A tank was torn open, its fuel had already burned up. More of the brigades vehicles were scattered about as they had been picked up into the air and thrown. Bodies lay scattered, some torn, others sliced by clean cuts. Anassa immediately discarded the idea of it just being a brigade overwhelmed when one Anassa found a man that had been sliced cleanly in two, diagonally from shoulder to hip. Everything, his body and bone, his clothes, his pack followed that line. Everything, even the gun that lay by his side. It had been dropped, but the cut on his arms meant made it look like he had been holding something up above his head to block. And the rifle had been sliced clean through, not smashed or bent or hammered, but sliced. Such things were not to be considered, such things were simply to be acted upon.

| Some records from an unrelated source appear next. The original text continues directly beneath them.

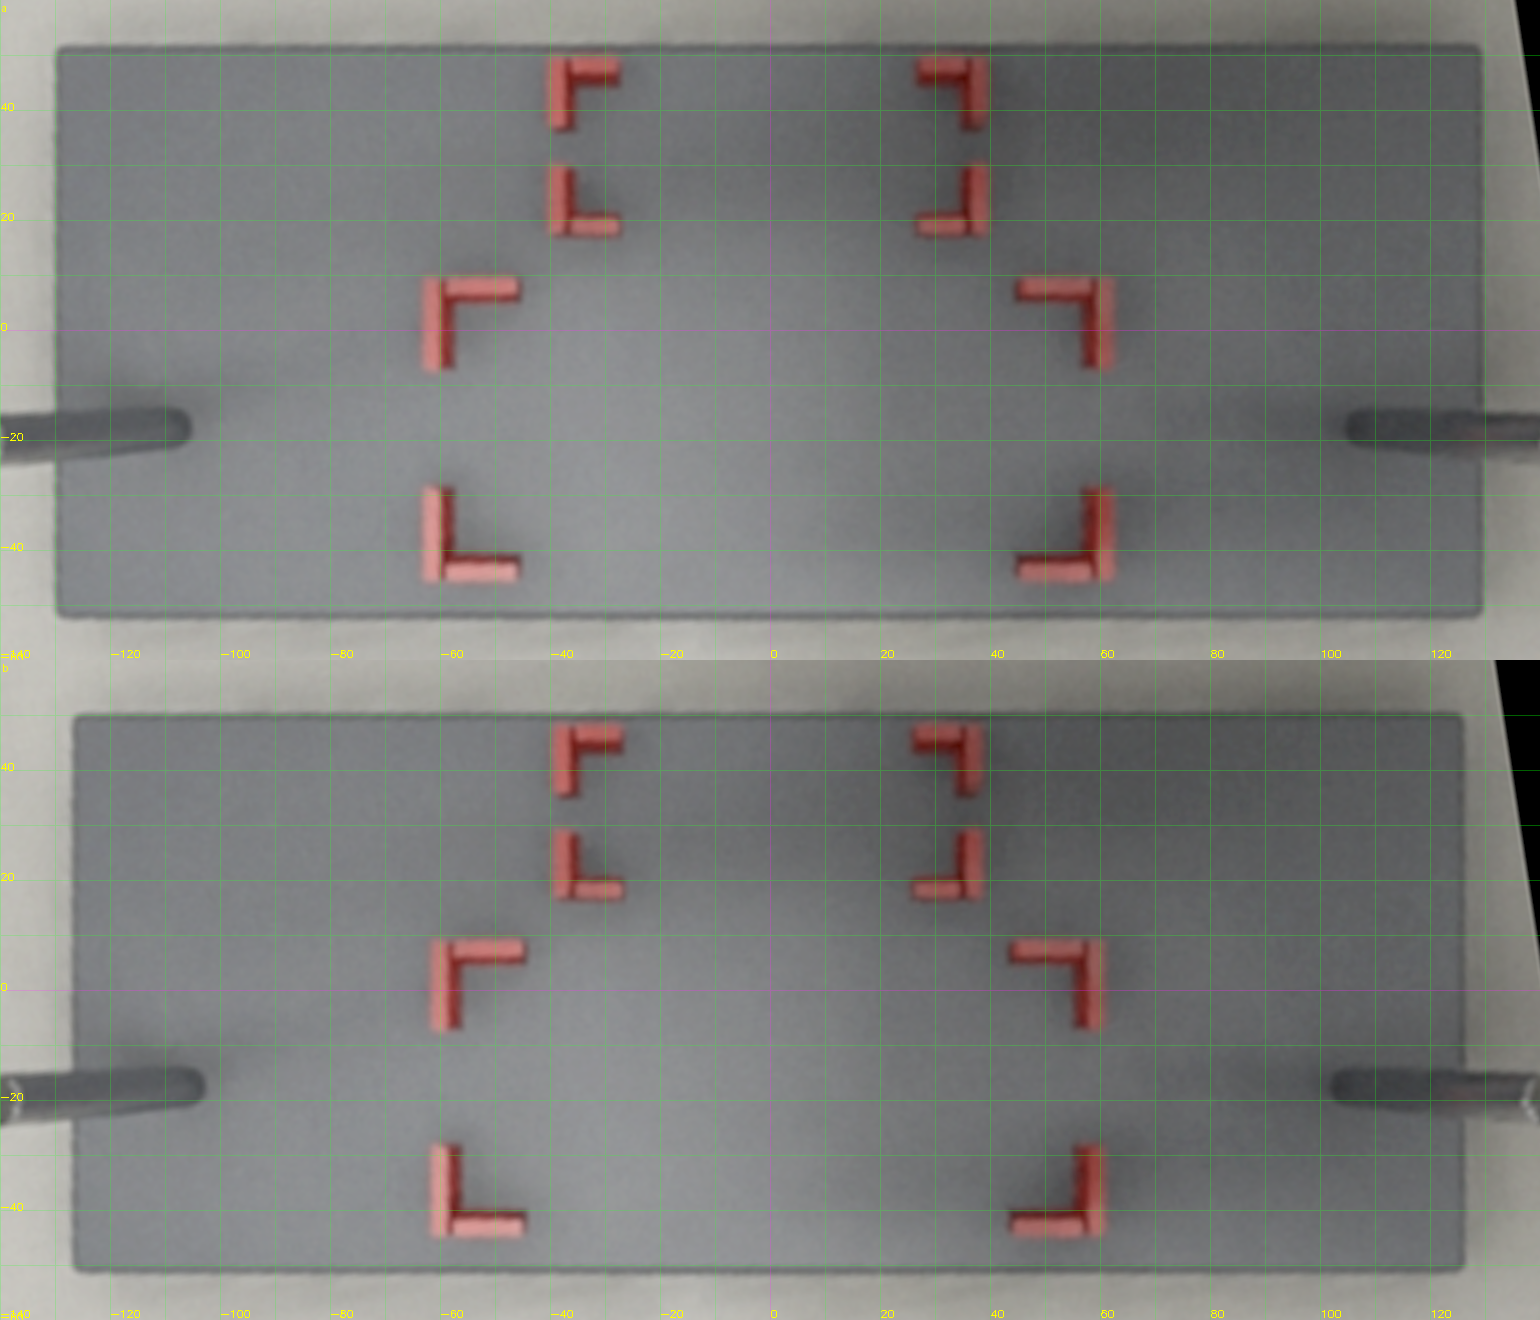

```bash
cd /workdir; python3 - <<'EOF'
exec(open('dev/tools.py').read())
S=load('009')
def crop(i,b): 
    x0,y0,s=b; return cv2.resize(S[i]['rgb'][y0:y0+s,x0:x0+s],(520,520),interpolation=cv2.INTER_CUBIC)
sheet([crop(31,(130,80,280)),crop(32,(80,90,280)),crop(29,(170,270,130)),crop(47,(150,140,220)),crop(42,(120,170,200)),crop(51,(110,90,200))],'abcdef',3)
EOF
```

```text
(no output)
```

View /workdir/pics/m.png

Anassa waved her hand and her sorcerous energies materialized to create a barrier which could be used as a dozen blade. It slowly swept the bodies and scraps of metal to the side. And immediately, two more Anassas appeared, one looking behind, the other forward. They raised their arms ahead of them, the tunnel was lit up with a red glow. It was stone and wreckage and blood and… And that was it. Further ahead, there were even a few corpses of demonic Legionnaires in their black armour and the heavy cleavers that they used.
Yet Anassa had lived far too long to be confused or to question what had happened. She had not experienced a century of conflict in the Great War to now be stood here, scratching her head like a gormless little girl. No. Some things were obvious. Her eyes ignored the blood and carnage, they started running through the same checks Anassa always did in the past. And there was no need
The three Anassas disappeared from this location.
This had to be reported.
The Anassa at the junction heard laughter coming from the darkness.